Here's what ODE bullet points as the main changes to the Ohio Teacher Evaluation System
State law (Ohio House Bill 64) brought changes to the Ohio Teacher Evaluation System for the 2015-2016 school year and beyond. The bill extends "safe harbor" provisions for educators who use value-added ratings from state tests for the student growth measure portion of their evaluations.

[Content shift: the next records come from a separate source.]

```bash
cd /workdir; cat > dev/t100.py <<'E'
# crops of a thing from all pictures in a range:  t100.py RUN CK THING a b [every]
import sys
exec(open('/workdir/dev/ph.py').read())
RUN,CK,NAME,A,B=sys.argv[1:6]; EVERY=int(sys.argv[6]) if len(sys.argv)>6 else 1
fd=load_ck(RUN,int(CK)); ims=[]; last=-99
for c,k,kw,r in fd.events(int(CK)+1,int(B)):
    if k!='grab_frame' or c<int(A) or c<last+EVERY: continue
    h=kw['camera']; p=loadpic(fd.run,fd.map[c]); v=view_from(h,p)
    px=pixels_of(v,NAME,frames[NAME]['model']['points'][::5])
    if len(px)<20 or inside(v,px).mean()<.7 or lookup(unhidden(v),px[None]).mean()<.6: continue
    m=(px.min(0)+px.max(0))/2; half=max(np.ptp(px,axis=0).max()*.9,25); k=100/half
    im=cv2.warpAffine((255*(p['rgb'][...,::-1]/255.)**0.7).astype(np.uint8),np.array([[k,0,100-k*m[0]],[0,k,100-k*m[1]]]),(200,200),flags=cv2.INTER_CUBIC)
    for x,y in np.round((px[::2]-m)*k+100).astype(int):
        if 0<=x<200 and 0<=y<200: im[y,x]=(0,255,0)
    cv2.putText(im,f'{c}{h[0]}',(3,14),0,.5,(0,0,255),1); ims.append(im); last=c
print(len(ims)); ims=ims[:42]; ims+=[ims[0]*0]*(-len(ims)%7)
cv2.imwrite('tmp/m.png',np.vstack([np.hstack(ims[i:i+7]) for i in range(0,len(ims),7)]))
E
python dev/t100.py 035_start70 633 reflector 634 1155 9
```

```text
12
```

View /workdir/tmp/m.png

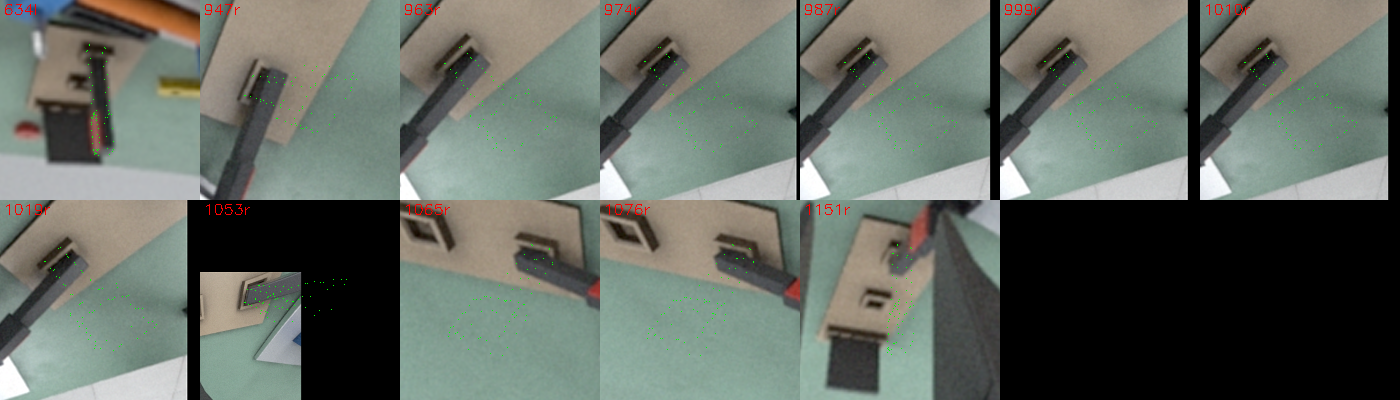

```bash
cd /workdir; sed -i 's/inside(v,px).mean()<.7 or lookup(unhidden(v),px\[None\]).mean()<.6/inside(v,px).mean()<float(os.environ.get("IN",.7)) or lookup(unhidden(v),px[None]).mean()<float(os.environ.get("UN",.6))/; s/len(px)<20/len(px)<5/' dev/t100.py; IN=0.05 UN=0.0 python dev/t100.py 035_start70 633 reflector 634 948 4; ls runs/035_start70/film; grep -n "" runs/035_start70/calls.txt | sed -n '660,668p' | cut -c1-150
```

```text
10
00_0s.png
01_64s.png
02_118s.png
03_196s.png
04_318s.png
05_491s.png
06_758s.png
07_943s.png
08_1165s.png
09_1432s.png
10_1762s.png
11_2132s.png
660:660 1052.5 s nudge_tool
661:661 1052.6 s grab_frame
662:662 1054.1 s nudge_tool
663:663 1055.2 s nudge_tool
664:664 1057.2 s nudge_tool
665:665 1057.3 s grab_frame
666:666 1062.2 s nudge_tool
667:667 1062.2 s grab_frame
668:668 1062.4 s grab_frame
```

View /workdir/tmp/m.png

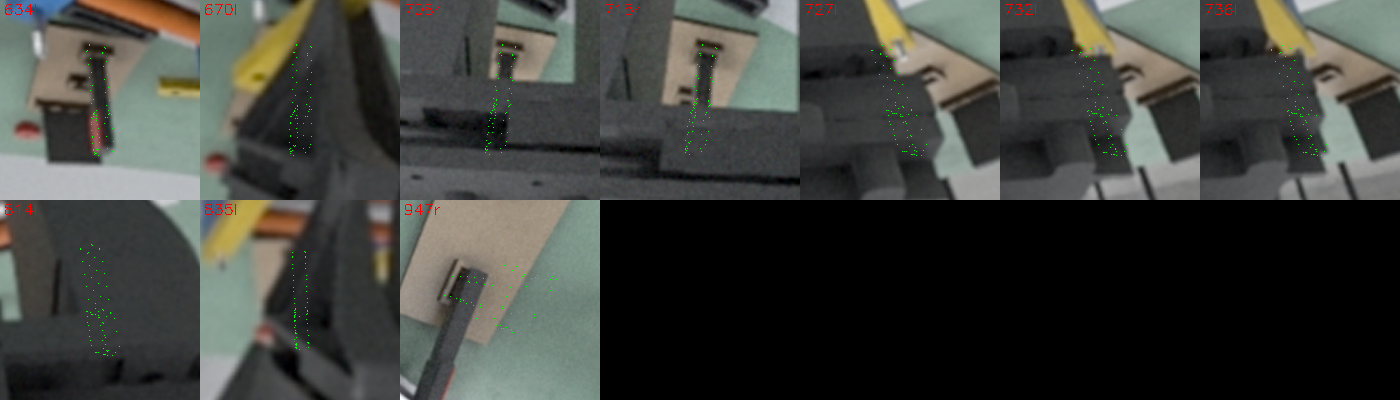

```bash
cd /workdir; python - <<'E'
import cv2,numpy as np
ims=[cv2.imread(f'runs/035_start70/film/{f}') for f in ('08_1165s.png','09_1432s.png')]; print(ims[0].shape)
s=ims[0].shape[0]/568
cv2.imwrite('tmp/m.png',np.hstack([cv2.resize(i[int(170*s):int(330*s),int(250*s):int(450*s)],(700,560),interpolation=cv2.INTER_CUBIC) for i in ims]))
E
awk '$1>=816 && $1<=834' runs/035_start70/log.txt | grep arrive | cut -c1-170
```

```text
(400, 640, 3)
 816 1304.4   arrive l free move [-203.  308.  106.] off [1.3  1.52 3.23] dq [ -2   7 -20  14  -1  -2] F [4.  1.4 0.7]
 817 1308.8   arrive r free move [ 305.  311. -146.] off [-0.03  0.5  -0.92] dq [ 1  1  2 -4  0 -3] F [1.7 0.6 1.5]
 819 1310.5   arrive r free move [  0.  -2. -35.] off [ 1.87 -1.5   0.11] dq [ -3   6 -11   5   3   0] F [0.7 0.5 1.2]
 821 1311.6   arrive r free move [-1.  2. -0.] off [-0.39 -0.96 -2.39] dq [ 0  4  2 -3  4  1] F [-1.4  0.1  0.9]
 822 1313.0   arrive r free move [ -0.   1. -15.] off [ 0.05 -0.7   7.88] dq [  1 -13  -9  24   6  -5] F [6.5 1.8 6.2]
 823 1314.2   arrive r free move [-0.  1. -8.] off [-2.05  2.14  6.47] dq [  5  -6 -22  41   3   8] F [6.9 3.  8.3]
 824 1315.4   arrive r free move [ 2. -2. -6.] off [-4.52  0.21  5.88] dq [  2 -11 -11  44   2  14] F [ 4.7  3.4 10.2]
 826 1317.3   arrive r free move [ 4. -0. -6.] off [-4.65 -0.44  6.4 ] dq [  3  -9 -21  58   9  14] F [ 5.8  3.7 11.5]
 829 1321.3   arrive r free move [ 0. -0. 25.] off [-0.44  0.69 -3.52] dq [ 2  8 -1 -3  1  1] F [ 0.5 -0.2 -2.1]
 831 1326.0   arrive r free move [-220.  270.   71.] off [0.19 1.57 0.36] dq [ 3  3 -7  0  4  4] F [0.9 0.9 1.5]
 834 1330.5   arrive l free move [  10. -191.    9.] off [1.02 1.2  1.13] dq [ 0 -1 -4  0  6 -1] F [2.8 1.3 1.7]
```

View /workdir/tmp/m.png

The legislation also modifies the alternative framework, one of two models districts must choose from when evaluating teachers and principals.Safe harbor provides flexibility with value-added data – Because of the transition to new state tests, which offer value-added data as one means of calculating student academic growth, the General Assembly also extended and modified safe harbor provisions. That means that school districts will not use value-added ratings from state tests for the 2014-2015 and 2015-2016 school years as part of educator evaluations or when making decisions regarding dismissal, retention, tenure or compensation – unless they establish a memorandum of understanding to do so. Teachers will continue to receive value-added reports that will provide them with diagnostic information about their students’ progress.
Alternative framework changes – Districts still must choose either the original model (which weights performance and student growth equally at 50 percent each) or an alternative model to follow as they conduct teacher evaluations. The alternative model now weights teacher performance at 50 percent, student growth at 35 percent and an additional component as 15 percent of the total. If selecting this framework, districts may use one or any combination of five options for the additional component:
Student surveys;
Teacher self-evaluations;
Peer review evaluations;
Student portfolios; or a
District-determined component.
On the face of it, an improvement. Though the continued insistence on relying on unreliable VAM data is still, after all these years, after all the studies showing it doesn't work, is frustrating.
Now go read the FAQ ODE has produced, and one quickly realizes that once you start asking questions based on the real world, HB64 has created a tangled mess of more work - work that will once again be abandoned in 2 years time when the safe harbor expires.
The legislature should simply scrap all this state mandated evaluation nonsense, and allow districts to develop their own evaluation systems, leaving ODE to provide suggested frameworks, and assessments.
It is simply not possible to get to a system that fairly evaluates all teachers in an apples-to-apples way, and that amount of effort being expending in attempting to do so is distracting from the primary mission of educating students.